The plants in Tennessee have decided it's better for them to shed their leaves and go to sleep for a few months whereas plants in other parts of the world have decided it's worth staying awake. Ask yourself: why might the plants behave this way?
Poplar Creek (Tennessee)
Littlelago123, CC BY-SA 4.0 <https://creativecommons.org/licenses/by-sa/4.0>, via Wikimedia Commons
Tennessee is on the northern boundary of humid subtropical under Trewartha, it's going to share characteristics with the midwestern humid continental climate, why don't you choose a core southeastern subtropical area, which would be most places in the south Atlantic coastal plain.

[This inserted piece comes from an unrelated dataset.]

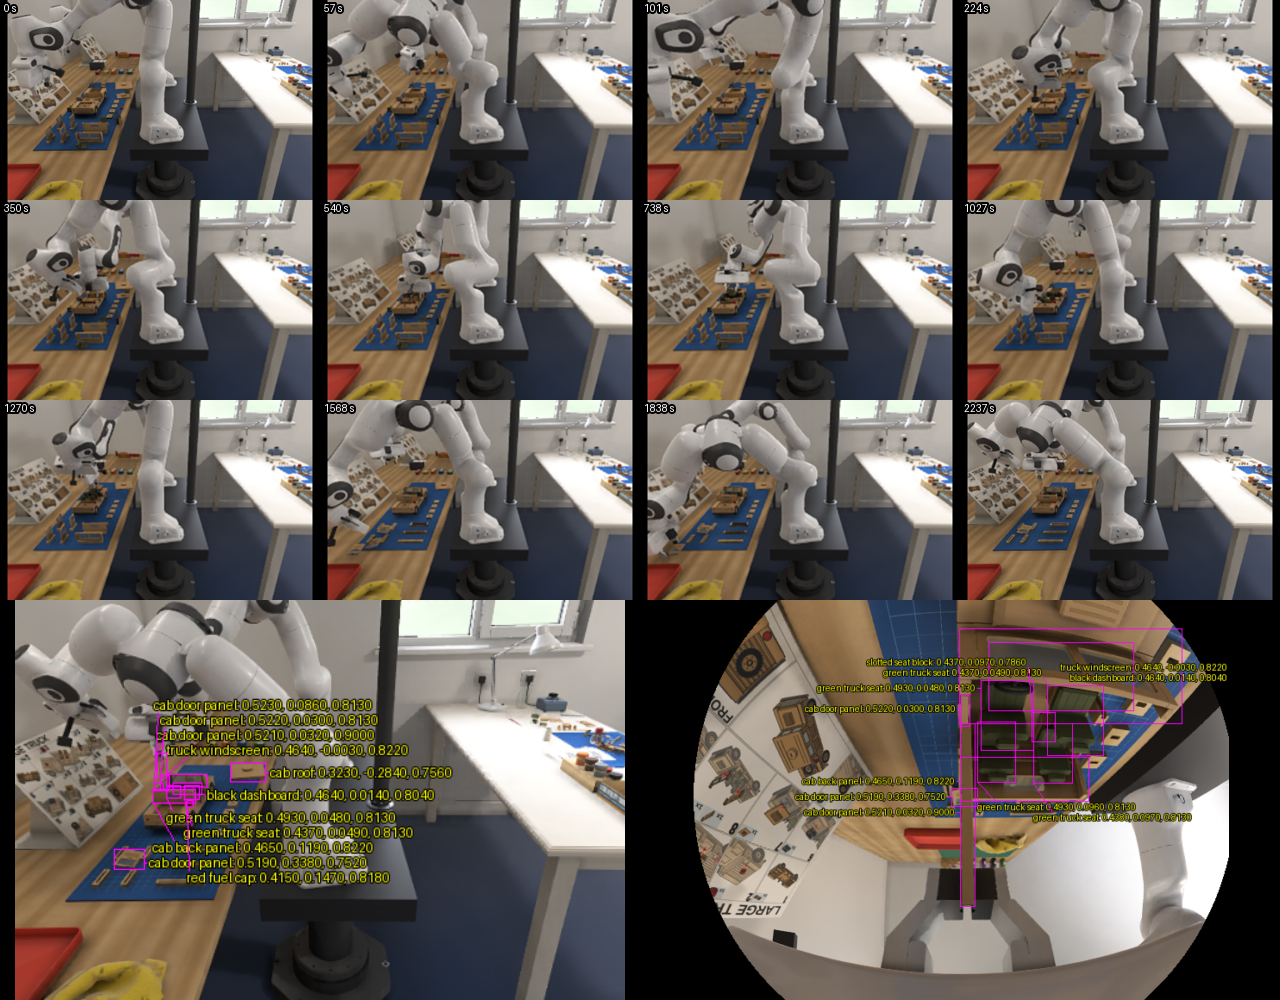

The only thing you'd argue against Augusta would be that it's filled with pines which are evergreen but some posters think conifers are cold adapted plants but you'd have exclude almost the entire southeast and even some of the Bahamas from subtropical. I hope you get the sense of how ridiculous that would be.
Raleigh has pretty similar weather to the tossup places like Atlanta but it's just that little bit colder that makes a difference on the margins and is enough for me to solidly call it not subtropical.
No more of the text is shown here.